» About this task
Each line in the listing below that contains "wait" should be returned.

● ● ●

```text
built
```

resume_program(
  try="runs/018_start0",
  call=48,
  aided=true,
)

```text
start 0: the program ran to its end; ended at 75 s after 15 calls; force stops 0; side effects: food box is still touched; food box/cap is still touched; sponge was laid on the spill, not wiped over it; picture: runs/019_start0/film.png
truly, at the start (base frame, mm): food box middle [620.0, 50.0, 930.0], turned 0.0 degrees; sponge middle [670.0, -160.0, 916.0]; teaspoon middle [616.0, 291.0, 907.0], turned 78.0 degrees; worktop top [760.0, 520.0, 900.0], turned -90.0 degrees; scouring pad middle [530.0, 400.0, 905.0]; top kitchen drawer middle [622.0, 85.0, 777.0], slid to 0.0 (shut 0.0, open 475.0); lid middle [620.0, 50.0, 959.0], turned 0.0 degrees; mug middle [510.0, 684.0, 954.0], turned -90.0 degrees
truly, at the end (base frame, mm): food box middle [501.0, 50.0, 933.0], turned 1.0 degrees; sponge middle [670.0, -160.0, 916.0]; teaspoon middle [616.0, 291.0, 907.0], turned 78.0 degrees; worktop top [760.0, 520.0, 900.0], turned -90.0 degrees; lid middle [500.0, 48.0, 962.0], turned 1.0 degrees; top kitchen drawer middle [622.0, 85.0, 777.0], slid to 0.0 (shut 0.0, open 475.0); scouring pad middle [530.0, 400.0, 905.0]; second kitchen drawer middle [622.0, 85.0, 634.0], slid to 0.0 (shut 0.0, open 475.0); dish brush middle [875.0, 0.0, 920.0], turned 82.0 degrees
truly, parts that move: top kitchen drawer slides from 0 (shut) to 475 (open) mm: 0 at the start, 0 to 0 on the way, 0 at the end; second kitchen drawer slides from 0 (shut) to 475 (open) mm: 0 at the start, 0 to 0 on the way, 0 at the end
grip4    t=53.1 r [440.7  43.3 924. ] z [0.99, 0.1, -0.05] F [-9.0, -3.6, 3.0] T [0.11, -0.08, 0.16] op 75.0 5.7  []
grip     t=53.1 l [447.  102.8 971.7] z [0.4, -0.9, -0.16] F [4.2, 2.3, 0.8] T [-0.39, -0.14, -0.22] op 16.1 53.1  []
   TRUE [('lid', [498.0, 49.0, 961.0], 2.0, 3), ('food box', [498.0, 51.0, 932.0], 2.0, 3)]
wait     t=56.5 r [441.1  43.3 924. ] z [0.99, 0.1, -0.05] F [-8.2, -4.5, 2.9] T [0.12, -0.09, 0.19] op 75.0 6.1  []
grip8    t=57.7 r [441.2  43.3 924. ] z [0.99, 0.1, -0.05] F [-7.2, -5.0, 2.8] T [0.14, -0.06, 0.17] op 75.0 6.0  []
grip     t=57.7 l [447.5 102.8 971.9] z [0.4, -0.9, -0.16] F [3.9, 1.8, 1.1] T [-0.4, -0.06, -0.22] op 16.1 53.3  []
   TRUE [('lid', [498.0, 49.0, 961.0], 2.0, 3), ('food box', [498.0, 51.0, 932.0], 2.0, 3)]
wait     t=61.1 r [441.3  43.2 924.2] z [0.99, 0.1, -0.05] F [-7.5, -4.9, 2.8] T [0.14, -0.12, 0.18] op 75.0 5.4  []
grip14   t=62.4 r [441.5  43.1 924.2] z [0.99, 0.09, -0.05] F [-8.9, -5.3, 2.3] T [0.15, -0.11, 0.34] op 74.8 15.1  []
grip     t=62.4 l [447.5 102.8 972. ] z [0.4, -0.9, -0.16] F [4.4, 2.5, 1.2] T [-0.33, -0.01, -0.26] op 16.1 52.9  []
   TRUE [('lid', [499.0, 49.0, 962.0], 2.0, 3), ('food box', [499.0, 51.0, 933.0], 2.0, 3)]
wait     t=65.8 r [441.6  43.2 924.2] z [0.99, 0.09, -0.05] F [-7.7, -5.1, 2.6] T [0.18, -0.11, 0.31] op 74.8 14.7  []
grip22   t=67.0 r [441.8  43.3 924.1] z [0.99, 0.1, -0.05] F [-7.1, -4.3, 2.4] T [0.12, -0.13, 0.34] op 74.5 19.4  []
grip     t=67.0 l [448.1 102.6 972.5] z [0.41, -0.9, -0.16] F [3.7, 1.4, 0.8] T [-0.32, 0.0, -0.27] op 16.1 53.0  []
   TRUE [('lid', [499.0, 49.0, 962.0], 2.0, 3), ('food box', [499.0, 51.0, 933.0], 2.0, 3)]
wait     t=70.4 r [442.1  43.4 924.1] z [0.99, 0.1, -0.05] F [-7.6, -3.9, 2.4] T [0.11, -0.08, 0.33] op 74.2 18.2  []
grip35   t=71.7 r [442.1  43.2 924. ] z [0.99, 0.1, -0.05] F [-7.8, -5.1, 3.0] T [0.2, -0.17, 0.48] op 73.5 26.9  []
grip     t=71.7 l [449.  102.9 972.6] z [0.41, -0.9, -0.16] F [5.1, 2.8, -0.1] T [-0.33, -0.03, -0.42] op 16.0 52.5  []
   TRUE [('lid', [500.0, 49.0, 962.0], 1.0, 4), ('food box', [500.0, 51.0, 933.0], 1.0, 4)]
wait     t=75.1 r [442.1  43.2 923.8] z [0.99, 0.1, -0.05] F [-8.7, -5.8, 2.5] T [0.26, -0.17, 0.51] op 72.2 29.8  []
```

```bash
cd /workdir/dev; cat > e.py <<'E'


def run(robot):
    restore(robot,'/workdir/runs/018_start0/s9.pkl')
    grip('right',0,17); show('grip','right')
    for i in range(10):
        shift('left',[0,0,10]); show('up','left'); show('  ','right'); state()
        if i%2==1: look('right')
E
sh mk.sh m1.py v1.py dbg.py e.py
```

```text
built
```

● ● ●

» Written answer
wait     t=56.5 r [441.1  43.3 924. ] z [0.99, 0.1, -0.05] F [-8.2, -4.5, 2.9] T [0.12, -0.09, 0.19] op 75.0 6.1  []
wait     t=61.1 r [441.3  43.2 924.2] z [0.99, 0.1, -0.05] F [-7.5, -4.9, 2.8] T [0.14, -0.12, 0.18] op 75.0 5.4  []
wait     t=65.8 r [441.6  43.2 924.2] z [0.99, 0.09, -0.05] F [-7.7, -5.1, 2.6] T [0.18, -0.11, 0.31] op 74.8 14.7  []
wait     t=70.4 r [442.1  43.4 924.1] z [0.99, 0.1, -0.05] F [-7.6, -3.9, 2.4] T [0.11, -0.08, 0.33] op 74.2 18.2  []
wait     t=75.1 r [442.1  43.2 923.8] z [0.99, 0.1, -0.05] F [-8.7, -5.8, 2.5] T [0.26, -0.17, 0.51] op 72.2 29.8  []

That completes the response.